What about bail outs? When it comes to American, The New York Times reports: “American Airlines has not yet asked for a bailout — at least not in so many words. Yet after a recent meeting with airline leadership, Larry Kudlow, the director of the National Economic Council, said that ‘certain sectors of the economy, airlines coming to mind’ might require assistance. Treasury Secretary Steven Mnuchin said Wednesday that the airlines, including American, would be ‘on the top of the list’ for federal loan relief.”
The Australian government finds itself in a similar position, with its two dominant national carriers providing crucial infrastructure for the rest of the economy. They also know that competition is a vital part of any market, and that the two airlines keep each other on their toes, providing Australian domestic travellers with two respective premium (and budget, in the form of Jetstar and Tigerair) options.
On that note: The Federal Government announced a $715 million support package for the aviation sector last week, waiving many fees and charges for airlines during the current downturn.
How this will be divvied up has proved controversial. According to the ABC, Qantas CEO Alan Joyce told Qantas staff during a conference call they should lobby their local MPs to ensure any Commonwealth support to the airline industry was offered “across the board”, and not just to one company alone.
“It followed comments on Sky News where he said the Federal Government could not pick ‘winners and losers’ when it came to propping up airlines, and governments should not be in the business of supporting companies that had been ‘badly managed'”, (ABC).

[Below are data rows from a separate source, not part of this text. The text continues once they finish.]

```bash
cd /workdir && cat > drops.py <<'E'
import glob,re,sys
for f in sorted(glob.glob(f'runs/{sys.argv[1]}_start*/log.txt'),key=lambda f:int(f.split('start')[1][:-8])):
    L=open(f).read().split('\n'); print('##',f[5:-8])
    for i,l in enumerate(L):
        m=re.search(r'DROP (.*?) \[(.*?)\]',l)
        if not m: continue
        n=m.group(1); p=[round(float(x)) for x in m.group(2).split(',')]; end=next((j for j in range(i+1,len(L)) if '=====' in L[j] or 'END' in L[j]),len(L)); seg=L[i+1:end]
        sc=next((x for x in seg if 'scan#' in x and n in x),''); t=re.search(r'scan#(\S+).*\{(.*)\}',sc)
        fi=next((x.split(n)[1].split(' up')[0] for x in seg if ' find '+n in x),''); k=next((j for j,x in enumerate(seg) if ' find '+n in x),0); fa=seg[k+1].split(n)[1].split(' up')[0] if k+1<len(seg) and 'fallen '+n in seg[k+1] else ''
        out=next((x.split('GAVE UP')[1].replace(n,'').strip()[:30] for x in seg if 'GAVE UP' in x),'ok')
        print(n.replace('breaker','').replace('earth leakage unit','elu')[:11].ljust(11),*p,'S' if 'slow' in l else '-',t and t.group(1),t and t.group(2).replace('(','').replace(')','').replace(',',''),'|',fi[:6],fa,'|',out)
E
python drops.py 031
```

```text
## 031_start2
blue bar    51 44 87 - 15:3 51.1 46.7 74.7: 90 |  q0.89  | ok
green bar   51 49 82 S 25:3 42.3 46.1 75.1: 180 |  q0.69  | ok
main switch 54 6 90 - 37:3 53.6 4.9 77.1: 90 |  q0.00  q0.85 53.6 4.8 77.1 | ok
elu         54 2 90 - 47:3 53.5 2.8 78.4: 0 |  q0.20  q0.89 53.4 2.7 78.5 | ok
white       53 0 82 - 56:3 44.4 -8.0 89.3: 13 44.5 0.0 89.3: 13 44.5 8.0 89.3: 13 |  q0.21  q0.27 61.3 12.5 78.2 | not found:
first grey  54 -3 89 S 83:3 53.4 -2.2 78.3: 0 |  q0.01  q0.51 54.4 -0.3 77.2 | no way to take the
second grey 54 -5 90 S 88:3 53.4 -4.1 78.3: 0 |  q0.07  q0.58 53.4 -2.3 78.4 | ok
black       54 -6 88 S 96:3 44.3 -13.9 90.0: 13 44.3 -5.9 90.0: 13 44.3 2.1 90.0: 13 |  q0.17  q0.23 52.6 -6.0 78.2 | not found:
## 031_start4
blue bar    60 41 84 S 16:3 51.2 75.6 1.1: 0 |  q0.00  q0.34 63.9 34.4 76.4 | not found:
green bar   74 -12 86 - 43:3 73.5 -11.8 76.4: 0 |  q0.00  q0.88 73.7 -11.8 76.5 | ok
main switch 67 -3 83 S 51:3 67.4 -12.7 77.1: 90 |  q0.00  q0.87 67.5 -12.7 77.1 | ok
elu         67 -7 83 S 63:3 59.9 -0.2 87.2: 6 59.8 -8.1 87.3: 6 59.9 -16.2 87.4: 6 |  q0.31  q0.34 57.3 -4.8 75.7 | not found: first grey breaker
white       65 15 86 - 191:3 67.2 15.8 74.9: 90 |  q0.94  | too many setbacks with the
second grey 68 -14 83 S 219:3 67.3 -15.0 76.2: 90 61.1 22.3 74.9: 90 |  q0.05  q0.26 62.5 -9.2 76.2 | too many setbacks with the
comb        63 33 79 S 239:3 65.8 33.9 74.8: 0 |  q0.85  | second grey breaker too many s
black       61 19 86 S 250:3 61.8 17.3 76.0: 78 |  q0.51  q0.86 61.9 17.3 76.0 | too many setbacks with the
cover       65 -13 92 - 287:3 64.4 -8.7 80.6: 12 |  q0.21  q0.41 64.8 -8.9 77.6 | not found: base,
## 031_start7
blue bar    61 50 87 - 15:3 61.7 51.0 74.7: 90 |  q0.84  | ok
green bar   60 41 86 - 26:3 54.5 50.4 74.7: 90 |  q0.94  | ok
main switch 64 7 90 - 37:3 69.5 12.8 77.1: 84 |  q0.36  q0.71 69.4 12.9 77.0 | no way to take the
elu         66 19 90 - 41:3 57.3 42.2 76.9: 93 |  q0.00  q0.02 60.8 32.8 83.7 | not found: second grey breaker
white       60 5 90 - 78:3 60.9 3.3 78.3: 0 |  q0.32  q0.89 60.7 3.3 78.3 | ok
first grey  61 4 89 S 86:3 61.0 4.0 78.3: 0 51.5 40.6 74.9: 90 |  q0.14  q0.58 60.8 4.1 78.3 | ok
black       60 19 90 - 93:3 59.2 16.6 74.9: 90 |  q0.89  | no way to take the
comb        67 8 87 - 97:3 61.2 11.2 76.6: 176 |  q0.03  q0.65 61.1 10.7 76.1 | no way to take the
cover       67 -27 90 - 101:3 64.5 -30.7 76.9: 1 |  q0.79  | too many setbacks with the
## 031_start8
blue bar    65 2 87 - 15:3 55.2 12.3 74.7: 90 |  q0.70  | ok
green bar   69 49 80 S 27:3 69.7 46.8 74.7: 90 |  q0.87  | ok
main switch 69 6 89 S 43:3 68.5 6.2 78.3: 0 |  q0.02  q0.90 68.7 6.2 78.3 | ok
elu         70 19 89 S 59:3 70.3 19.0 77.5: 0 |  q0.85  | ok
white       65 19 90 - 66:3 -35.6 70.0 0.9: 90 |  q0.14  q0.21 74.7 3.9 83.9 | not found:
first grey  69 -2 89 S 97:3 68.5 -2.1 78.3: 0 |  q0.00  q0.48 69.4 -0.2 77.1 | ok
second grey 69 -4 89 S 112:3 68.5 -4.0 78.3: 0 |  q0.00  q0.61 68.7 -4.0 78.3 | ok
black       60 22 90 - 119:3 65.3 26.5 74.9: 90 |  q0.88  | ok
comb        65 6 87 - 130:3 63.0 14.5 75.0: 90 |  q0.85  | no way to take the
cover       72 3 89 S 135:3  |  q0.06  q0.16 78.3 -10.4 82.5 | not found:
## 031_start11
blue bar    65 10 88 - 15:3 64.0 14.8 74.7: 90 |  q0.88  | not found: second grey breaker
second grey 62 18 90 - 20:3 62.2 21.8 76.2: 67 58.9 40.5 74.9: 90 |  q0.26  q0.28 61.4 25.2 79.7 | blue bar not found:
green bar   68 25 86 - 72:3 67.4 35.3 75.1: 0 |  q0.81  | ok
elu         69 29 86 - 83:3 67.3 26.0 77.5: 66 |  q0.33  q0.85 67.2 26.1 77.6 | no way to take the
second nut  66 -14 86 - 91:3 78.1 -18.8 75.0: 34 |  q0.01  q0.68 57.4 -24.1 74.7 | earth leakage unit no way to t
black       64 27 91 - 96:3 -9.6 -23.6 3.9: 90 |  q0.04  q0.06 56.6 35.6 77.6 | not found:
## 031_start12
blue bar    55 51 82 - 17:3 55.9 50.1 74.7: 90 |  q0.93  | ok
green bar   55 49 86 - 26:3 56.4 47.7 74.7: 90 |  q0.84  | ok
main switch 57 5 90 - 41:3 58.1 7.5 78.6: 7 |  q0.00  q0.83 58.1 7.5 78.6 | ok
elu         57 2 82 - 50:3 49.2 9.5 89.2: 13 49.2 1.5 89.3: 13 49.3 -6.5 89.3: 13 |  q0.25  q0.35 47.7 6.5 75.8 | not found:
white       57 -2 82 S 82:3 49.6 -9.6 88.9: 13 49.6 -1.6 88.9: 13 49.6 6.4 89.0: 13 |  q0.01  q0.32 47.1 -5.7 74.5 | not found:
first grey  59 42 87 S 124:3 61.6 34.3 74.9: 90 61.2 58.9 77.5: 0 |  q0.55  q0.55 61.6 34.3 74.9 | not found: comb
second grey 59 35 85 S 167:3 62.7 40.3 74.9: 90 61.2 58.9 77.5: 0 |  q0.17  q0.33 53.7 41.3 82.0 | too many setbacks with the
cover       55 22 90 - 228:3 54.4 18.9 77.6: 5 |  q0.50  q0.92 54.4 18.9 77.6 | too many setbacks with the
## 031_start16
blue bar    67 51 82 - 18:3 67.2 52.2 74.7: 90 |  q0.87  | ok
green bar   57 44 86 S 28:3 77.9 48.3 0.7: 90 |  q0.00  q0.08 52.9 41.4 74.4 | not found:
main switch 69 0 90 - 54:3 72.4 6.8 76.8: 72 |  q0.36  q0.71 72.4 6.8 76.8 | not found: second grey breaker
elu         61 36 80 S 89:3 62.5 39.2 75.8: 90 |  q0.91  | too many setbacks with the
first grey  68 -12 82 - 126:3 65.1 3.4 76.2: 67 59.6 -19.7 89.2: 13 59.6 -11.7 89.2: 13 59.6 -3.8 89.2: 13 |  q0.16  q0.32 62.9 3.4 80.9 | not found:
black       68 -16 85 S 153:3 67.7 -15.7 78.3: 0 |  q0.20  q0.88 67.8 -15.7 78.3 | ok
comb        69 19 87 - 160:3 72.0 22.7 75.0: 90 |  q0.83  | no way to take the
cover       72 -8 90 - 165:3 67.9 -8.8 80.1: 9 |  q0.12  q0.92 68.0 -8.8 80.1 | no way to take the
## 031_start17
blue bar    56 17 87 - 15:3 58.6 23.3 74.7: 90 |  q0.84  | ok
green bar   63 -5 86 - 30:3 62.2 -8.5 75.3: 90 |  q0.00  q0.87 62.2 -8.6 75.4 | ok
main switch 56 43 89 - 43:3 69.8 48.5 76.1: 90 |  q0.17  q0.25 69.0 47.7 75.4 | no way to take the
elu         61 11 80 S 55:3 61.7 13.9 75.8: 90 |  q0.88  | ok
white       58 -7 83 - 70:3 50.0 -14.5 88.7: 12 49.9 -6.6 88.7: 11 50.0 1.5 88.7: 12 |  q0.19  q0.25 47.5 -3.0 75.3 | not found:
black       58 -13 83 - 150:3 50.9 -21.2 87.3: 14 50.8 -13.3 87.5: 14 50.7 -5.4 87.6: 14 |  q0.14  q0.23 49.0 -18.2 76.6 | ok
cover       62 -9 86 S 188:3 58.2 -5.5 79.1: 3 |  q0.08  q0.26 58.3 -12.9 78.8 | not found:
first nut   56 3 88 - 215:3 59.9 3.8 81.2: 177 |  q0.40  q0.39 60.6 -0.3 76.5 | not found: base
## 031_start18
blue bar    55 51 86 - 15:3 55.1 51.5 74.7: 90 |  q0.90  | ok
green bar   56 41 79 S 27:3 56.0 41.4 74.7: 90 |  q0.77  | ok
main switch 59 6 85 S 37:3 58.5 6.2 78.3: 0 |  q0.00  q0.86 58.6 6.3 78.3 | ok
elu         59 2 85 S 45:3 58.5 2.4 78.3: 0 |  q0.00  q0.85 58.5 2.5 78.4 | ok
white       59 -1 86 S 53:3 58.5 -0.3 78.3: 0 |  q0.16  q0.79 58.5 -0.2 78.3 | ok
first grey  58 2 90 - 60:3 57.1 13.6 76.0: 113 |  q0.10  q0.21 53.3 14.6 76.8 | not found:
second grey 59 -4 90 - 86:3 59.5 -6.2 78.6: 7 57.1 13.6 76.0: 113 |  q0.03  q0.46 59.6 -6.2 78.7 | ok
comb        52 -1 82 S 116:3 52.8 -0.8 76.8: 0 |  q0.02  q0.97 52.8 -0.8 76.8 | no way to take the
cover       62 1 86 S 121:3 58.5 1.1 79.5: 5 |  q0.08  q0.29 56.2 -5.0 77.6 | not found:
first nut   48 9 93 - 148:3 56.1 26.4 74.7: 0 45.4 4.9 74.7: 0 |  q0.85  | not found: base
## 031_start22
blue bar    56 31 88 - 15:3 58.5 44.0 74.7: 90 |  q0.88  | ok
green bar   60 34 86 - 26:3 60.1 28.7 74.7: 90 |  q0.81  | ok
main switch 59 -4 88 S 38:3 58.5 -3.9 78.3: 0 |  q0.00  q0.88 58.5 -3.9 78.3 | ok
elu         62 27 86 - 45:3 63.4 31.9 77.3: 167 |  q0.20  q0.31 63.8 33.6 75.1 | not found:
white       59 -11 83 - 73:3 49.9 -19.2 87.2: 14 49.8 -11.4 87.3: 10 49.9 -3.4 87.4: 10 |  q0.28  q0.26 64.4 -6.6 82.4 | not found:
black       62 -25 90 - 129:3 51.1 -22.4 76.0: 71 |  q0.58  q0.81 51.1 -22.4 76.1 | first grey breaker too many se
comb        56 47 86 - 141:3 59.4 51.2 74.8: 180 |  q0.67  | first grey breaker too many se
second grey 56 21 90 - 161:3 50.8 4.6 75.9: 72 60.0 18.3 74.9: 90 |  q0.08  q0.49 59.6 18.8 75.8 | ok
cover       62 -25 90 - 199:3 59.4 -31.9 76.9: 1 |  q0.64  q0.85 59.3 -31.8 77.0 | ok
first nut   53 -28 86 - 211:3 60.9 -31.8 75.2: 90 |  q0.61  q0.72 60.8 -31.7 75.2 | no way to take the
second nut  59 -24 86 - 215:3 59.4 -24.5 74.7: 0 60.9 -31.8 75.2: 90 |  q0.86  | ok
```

According to the ABC, Virgin Australia boss Paul Scurrah described these comments as “very disappointing” in an email to staff.
“I am in daily discussions with Government to ensure we get the support we need to get through this and have been advocating on behalf of Virgin Australia Group and the industry as a whole,” Mr Scurrah wrote.
“I have today written a letter to Rod Sims, chairman of the ACCC, to investigate public commentary and an industry-wide campaign that is designed to ensure a lessening of competition in the aviation sector.”